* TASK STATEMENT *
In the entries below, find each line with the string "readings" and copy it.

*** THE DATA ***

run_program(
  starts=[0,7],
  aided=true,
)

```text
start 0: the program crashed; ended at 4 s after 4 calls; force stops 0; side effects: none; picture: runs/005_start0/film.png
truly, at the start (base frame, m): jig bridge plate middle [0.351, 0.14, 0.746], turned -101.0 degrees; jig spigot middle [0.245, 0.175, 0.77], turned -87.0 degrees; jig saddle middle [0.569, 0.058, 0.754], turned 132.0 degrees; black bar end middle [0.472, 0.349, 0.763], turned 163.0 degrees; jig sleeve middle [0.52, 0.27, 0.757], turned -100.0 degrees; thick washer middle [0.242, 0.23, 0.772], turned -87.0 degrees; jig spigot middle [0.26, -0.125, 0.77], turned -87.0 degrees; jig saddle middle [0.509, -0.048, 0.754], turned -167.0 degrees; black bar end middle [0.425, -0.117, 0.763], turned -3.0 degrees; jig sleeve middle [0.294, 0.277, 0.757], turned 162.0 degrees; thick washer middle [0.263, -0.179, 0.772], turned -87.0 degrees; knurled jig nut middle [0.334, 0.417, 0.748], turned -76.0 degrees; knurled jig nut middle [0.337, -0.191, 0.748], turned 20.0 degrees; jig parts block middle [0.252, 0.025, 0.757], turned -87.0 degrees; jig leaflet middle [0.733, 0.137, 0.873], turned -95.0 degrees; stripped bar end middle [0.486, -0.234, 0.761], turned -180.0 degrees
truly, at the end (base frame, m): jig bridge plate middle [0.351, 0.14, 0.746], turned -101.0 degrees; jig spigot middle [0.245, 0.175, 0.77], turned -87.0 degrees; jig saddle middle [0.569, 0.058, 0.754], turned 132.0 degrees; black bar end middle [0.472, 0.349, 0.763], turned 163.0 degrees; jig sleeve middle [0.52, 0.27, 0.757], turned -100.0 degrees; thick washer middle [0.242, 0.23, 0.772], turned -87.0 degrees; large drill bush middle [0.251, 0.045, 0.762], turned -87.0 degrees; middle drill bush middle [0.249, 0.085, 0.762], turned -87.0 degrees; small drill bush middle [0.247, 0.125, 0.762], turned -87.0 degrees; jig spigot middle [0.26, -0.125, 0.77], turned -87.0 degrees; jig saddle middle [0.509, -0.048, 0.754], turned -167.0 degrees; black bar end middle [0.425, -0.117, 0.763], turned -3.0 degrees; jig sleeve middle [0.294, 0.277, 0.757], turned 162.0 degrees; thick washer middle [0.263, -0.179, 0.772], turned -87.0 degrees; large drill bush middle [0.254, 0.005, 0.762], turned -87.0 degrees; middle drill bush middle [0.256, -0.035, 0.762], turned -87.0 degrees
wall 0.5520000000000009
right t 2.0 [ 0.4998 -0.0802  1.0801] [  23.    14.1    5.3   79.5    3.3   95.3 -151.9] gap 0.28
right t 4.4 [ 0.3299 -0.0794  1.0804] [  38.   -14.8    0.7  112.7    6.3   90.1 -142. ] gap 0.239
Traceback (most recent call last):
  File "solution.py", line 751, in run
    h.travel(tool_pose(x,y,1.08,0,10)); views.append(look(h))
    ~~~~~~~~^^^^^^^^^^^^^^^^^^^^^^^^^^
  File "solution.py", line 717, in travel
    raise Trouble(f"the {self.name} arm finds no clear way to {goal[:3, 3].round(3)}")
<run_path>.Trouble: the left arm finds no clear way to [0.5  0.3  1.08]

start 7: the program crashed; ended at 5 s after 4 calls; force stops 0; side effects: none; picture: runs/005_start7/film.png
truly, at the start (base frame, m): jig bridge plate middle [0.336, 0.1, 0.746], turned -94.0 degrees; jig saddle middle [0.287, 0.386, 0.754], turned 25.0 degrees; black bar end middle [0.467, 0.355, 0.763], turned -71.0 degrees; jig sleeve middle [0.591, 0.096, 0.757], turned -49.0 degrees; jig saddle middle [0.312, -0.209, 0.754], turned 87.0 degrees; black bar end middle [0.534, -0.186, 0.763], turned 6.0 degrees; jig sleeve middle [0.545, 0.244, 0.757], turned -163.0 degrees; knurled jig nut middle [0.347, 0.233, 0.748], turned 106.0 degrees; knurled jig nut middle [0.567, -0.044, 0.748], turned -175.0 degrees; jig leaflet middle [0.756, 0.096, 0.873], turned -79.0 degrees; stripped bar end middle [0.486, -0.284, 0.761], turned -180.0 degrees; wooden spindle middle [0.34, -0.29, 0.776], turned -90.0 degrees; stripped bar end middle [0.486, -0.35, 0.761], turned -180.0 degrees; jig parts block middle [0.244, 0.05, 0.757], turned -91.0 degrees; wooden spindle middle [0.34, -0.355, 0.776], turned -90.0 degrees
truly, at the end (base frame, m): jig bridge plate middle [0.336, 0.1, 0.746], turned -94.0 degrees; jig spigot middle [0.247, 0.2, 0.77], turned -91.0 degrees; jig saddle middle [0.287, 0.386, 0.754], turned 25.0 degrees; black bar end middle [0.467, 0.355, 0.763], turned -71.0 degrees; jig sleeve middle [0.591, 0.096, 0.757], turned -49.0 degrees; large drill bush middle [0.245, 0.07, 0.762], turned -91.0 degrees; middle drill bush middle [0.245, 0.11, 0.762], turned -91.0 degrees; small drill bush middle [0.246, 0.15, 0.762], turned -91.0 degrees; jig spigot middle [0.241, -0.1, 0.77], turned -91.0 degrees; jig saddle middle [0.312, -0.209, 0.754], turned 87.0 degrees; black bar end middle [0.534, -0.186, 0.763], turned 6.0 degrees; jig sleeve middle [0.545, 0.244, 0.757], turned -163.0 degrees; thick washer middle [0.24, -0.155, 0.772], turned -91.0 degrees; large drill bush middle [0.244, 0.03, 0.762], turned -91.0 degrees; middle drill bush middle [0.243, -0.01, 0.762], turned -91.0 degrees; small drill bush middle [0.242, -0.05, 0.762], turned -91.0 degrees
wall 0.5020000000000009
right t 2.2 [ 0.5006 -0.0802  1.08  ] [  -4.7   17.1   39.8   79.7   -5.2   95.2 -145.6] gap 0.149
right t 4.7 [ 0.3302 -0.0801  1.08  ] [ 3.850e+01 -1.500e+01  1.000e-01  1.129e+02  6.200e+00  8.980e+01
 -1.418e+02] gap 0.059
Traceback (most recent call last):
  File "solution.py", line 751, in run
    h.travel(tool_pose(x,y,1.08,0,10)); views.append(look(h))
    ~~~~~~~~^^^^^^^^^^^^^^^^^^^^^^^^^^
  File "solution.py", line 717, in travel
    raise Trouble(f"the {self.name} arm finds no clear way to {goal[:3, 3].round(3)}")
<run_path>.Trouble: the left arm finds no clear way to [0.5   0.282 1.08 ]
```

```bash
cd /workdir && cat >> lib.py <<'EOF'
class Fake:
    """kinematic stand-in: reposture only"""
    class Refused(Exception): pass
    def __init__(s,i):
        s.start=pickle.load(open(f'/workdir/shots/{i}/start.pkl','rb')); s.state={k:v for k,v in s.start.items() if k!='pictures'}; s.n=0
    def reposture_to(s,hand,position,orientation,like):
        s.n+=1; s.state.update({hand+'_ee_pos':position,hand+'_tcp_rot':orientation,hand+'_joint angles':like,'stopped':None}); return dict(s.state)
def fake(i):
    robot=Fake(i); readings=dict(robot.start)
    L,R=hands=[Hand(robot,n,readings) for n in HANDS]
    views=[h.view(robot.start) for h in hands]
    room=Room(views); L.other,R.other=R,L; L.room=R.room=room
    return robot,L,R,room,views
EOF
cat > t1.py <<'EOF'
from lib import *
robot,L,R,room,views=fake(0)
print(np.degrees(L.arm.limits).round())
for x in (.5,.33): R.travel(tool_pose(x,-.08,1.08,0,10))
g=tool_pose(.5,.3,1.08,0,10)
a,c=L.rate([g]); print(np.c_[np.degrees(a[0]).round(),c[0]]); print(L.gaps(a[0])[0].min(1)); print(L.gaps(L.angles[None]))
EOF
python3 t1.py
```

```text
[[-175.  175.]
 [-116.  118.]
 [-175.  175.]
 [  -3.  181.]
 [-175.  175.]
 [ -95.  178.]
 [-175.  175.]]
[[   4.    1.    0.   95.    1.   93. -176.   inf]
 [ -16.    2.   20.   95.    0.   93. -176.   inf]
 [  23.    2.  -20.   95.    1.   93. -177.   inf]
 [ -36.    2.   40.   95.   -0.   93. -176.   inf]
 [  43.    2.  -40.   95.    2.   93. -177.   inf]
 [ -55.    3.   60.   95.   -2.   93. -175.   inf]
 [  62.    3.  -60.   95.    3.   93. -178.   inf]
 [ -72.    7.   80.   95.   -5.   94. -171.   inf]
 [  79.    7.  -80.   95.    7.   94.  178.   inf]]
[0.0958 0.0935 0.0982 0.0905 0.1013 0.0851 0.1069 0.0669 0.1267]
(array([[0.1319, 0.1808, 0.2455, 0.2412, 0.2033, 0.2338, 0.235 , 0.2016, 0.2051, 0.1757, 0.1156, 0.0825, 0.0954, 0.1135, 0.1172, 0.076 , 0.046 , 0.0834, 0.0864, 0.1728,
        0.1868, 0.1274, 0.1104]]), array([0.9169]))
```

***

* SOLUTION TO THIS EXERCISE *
    robot=Fake(i); readings=dict(robot.start)
    L,R=hands=[Hand(robot,n,readings) for n in HANDS]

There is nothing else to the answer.